345 Символ точки встречается и в алхимии, где обозначает тайную субстанцию: у Михаэля Майера он отражает «чистоту или однородность эссенции». Это – «punctum solis» в яичном желтке, из которой вырастает цыпленок. У Кунрата он представляет Sapientia в форме «соляной точки»; у Майера символизирует золото. Для комментатора «Tractatus aureus» это – срединная точка, «circulus exiguus» и «mediator», примиряющий враждующие стихии и «посредством непрерывного вращения преобразующий угловатую форму квадрата в круговую, подобную ему самому». Для Дорна «punctum vix intelligibile» – отправная точка творения. Аналогичным образом Джон Ди утверждает, что все вещи произошли от точки и монады. В самом деле, Бог одновременно и окружность, и ее центр. У Милия точкой называется птица Гермеса. В «Novum lumen» она – дух и огонь, жизнь тайной субстанции, подобная искре. Такое понимание точки более или менее совпадает с представлениями гностиков.

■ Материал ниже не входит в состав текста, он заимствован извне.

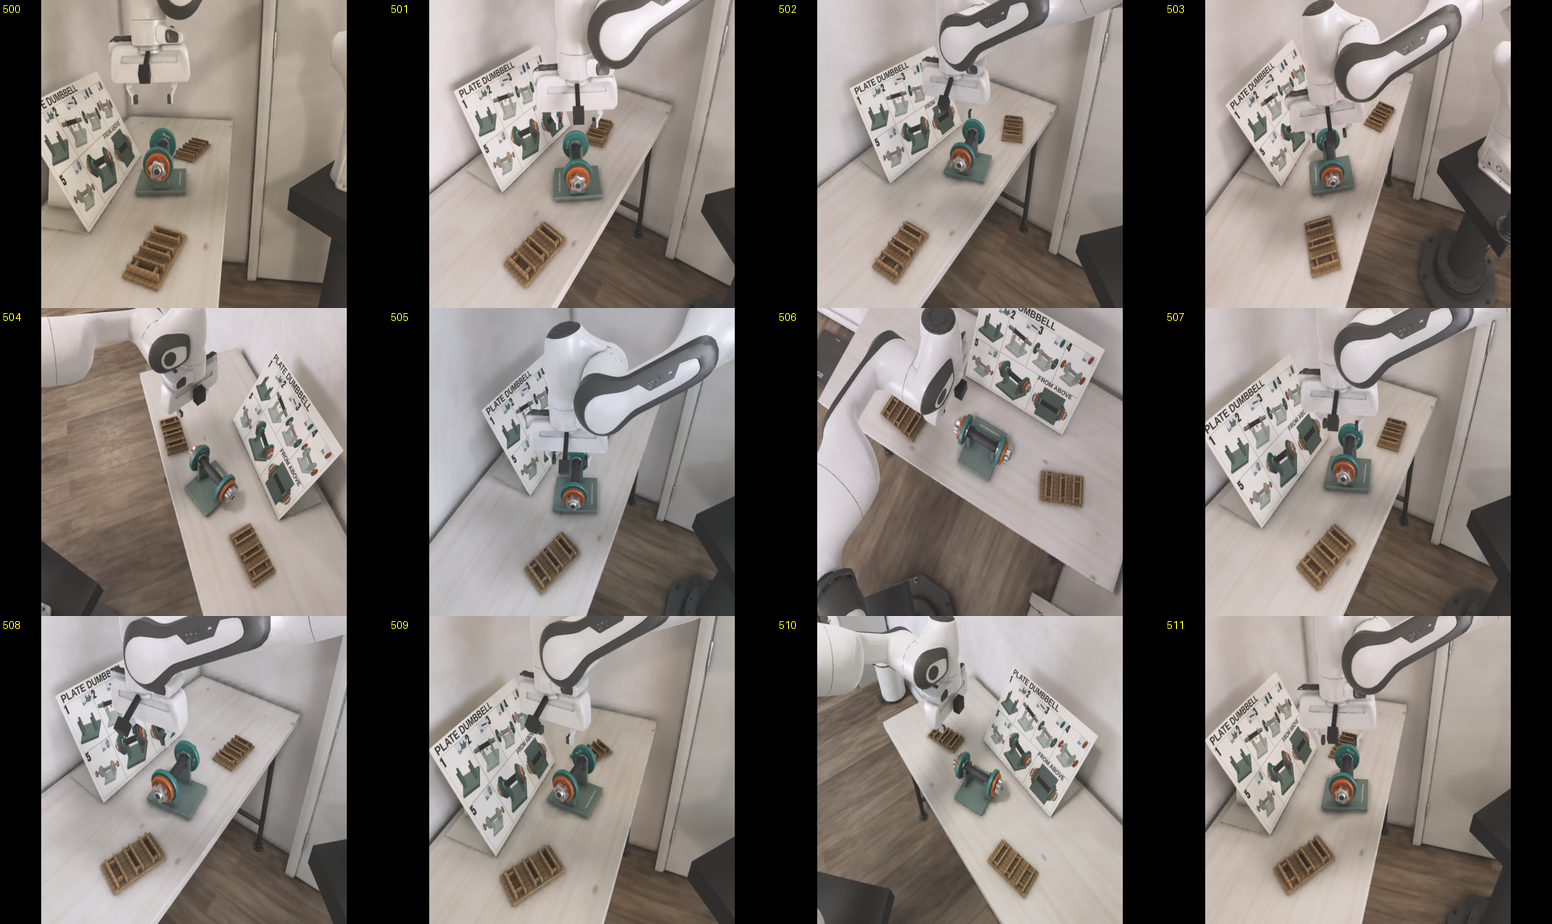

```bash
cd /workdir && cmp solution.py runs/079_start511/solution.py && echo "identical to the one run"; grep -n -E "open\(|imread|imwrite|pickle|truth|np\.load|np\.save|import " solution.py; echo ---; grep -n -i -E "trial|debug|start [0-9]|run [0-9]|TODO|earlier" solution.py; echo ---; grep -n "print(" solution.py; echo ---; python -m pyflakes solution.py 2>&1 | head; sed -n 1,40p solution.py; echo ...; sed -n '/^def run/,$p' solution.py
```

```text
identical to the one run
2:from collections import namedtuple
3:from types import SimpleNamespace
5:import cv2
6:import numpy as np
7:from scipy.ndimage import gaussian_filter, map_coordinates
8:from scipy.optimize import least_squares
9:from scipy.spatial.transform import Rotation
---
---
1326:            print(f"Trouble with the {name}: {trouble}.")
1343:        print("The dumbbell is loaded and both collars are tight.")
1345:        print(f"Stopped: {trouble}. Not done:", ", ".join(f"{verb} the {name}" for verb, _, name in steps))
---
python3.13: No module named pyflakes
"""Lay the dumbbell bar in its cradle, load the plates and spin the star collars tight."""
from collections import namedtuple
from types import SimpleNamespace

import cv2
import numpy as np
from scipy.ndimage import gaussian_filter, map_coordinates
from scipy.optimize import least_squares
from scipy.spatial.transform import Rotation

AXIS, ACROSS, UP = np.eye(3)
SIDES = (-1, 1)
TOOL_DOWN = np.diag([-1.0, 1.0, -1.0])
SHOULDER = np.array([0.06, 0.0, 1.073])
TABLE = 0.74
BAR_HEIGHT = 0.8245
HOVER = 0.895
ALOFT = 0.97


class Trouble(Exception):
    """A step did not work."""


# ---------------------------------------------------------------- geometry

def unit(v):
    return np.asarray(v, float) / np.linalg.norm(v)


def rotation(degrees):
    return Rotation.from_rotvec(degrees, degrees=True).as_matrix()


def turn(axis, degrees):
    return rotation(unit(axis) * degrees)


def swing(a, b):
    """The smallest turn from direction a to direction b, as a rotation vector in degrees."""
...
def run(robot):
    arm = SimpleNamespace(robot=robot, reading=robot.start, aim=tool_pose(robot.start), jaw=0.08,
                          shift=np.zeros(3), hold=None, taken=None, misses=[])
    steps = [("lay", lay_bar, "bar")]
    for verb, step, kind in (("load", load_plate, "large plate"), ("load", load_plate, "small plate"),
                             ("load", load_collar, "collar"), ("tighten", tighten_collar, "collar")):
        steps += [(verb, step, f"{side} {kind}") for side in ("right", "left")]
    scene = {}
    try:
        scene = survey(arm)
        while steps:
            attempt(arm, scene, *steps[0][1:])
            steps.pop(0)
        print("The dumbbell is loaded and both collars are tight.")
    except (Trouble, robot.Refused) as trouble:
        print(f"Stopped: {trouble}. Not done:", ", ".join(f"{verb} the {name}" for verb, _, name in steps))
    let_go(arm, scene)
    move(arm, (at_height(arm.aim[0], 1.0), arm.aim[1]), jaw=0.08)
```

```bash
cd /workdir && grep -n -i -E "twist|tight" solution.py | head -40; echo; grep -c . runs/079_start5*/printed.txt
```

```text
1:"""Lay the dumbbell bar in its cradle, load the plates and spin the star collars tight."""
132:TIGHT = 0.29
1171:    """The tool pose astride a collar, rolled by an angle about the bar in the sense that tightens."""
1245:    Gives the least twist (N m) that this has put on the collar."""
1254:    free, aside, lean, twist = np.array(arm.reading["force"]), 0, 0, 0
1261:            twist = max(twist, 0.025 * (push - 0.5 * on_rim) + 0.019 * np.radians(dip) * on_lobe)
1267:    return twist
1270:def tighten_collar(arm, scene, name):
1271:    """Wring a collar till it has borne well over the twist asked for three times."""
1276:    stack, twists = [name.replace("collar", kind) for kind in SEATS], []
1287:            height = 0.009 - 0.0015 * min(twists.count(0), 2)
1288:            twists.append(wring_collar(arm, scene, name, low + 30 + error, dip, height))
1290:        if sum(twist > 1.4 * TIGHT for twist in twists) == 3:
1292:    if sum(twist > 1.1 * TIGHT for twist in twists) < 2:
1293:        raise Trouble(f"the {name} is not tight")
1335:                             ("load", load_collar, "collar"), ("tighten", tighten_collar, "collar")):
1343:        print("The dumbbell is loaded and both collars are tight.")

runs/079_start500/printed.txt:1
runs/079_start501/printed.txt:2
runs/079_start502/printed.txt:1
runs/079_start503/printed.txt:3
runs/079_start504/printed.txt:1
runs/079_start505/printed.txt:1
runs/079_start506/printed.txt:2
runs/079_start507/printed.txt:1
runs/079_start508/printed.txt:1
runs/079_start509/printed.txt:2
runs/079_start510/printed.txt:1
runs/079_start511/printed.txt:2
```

346 На основании приведенных цитат мы видим, как Христос был ассимилирован в символы, также означавшие Царство Божье, например горчичное зерно, спрятанное сокровище и драгоценную жемчужину. Он и его царство имеют одинаковое значение. Такое растворение личности Христа всегда вызывало возражения, однако при этом не осознавалось, что оно в то же время отражает ассимиляцию и интеграцию Христа в человеческую психику. Результат виден в росте человеческой личности и развитии сознательности. Данные специфические достижения в наш антихристианский век находятся под большой угрозой, исходящей не только от социополитических иллюзорных систем, но и, прежде всего, от рационалистического высокомерия, отрывающего наше сознание от его трансцендентных корней и ставящего перед ним имманентные цели.